Bill Belichick's first draft pick as an NFL head coach was a safety. It was 1991. We thought he was nuts.
The top cornerbacks were on the board and, besides, nobody in football's modern era had ever taken a safety as high as No. 2 overall. A safety!
Well, not only did the late Eric Turner outplay the corners picked below him, Belichick also showed that he knew way back when which direction NFL offenses were heading with their multiple receivers spread out and their big, pass-catching tight ends creating mismatches for little corners and bulky linebackers.
Fast forward a couple of decades and, well, it's good to be an NFL safety.
Ed Reed and Troy Polamalu are wrapping up Hall of Fame-caliber careers. Seattle won a Super Bowl by crushing Peyton Manning with a dominant secondary featuring the league's best safety tandem in Earl Thomas and Kam Chancellor. And a month after the Saints gave Jairus Byrd a safety-record $26.3 million guaranteed at the start of free agency, Thomas topped that this week with an extension containing $27.8 million guaranteed.

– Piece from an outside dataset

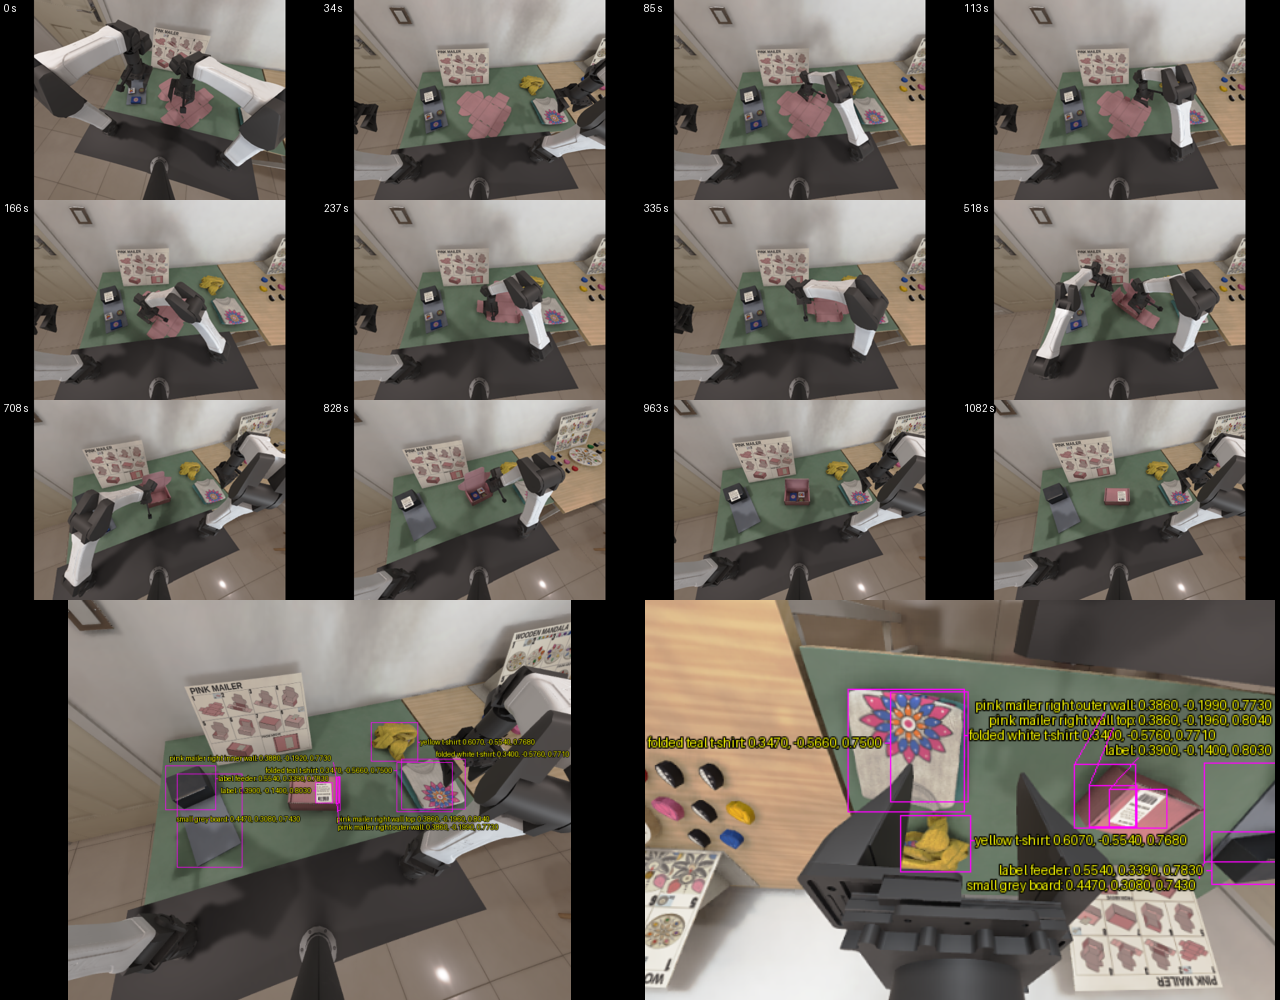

"You need safeties that can cover slot receivers and also play the deep middle of the field as well as down in the box," said Alabama's Ha Ha Clinton-Dix, the top safety available in next week's draft. "You need more versatile [interchangeable] safeties in this league right now."
Safety hasn't overtaken cornerback in terms of overall value, but it is pulling closer. Clinton-Dix and Louisville's Calvin Pryor, the top free safeties, should be selected somewhere among the second 10 picks, while Jimmie Ward, the highest strong safety on the board from Northern Illinois, could sneak into the bottom of the first round.